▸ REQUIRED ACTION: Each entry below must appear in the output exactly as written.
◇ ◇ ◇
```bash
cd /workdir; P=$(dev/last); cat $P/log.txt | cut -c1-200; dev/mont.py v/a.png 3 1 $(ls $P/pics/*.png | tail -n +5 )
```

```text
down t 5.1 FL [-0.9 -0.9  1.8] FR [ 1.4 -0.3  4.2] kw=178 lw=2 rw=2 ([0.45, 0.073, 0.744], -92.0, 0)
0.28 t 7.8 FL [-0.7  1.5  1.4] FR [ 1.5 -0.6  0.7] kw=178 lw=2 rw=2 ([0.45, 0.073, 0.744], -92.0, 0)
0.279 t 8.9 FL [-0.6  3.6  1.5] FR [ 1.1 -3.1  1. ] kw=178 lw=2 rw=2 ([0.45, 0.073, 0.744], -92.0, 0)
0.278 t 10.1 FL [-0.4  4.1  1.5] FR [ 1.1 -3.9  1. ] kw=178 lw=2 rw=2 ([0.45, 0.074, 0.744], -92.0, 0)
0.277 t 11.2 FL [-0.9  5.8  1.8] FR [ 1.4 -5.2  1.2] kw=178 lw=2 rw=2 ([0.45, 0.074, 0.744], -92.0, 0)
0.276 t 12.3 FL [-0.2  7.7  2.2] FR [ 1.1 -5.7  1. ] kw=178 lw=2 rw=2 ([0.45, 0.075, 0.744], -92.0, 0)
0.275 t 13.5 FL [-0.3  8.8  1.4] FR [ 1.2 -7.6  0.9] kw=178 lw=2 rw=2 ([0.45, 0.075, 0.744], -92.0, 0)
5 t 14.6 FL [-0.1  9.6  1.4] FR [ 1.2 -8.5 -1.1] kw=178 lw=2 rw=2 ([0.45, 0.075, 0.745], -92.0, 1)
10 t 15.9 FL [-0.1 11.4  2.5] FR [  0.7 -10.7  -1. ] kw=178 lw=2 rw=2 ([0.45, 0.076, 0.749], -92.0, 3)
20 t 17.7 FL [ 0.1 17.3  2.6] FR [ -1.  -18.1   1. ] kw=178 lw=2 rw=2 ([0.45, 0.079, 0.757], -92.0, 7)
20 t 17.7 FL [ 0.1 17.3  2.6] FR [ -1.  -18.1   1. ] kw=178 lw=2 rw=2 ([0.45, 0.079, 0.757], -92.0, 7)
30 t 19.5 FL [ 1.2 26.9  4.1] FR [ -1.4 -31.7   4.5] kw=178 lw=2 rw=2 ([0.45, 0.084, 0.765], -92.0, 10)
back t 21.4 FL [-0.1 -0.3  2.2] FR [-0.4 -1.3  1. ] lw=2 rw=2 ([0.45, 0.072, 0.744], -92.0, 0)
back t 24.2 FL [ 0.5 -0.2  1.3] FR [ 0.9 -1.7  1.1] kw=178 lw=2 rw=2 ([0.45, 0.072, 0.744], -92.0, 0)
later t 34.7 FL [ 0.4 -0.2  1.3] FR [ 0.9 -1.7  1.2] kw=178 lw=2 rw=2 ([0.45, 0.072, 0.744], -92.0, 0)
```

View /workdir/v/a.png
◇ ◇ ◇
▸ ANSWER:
```bash
cd /workdir; P=$(dev/last); cat $P/log.txt | cut -c1-200; dev/mont.py v/a.png 3 1 $(ls $P/pics/*.png | tail -n +5 )
```

```text
down t 5.1 FL [-0.9 -0.9  1.8] FR [ 1.4 -0.3  4.2] kw=178 lw=2 rw=2 ([0.45, 0.073, 0.744], -92.0, 0)
0.28 t 7.8 FL [-0.7  1.5  1.4] FR [ 1.5 -0.6  0.7] kw=178 lw=2 rw=2 ([0.45, 0.073, 0.744], -92.0, 0)
0.279 t 8.9 FL [-0.6  3.6  1.5] FR [ 1.1 -3.1  1. ] kw=178 lw=2 rw=2 ([0.45, 0.073, 0.744], -92.0, 0)
0.278 t 10.1 FL [-0.4  4.1  1.5] FR [ 1.1 -3.9  1. ] kw=178 lw=2 rw=2 ([0.45, 0.074, 0.744], -92.0, 0)
0.277 t 11.2 FL [-0.9  5.8  1.8] FR [ 1.4 -5.2  1.2] kw=178 lw=2 rw=2 ([0.45, 0.074, 0.744], -92.0, 0)
0.276 t 12.3 FL [-0.2  7.7  2.2] FR [ 1.1 -5.7  1. ] kw=178 lw=2 rw=2 ([0.45, 0.075, 0.744], -92.0, 0)
0.275 t 13.5 FL [-0.3  8.8  1.4] FR [ 1.2 -7.6  0.9] kw=178 lw=2 rw=2 ([0.45, 0.075, 0.744], -92.0, 0)
5 t 14.6 FL [-0.1  9.6  1.4] FR [ 1.2 -8.5 -1.1] kw=178 lw=2 rw=2 ([0.45, 0.075, 0.745], -92.0, 1)
10 t 15.9 FL [-0.1 11.4  2.5] FR [  0.7 -10.7  -1. ] kw=178 lw=2 rw=2 ([0.45, 0.076, 0.749], -92.0, 3)
20 t 17.7 FL [ 0.1 17.3  2.6] FR [ -1.  -18.1   1. ] kw=178 lw=2 rw=2 ([0.45, 0.079, 0.757], -92.0, 7)
20 t 17.7 FL [ 0.1 17.3  2.6] FR [ -1.  -18.1   1. ] kw=178 lw=2 rw=2 ([0.45, 0.079, 0.757], -92.0, 7)
30 t 19.5 FL [ 1.2 26.9  4.1] FR [ -1.4 -31.7   4.5] kw=178 lw=2 rw=2 ([0.45, 0.084, 0.765], -92.0, 10)
back t 21.4 FL [-0.1 -0.3  2.2] FR [-0.4 -1.3  1. ] lw=2 rw=2 ([0.45, 0.072, 0.744], -92.0, 0)
back t 24.2 FL [ 0.5 -0.2  1.3] FR [ 0.9 -1.7  1.1] kw=178 lw=2 rw=2 ([0.45, 0.072, 0.744], -92.0, 0)
later t 34.7 FL [ 0.4 -0.2  1.3] FR [ 0.9 -1.7  1.2] kw=178 lw=2 rw=2 ([0.45, 0.072, 0.744], -92.0, 0)
```

View /workdir/v/a.png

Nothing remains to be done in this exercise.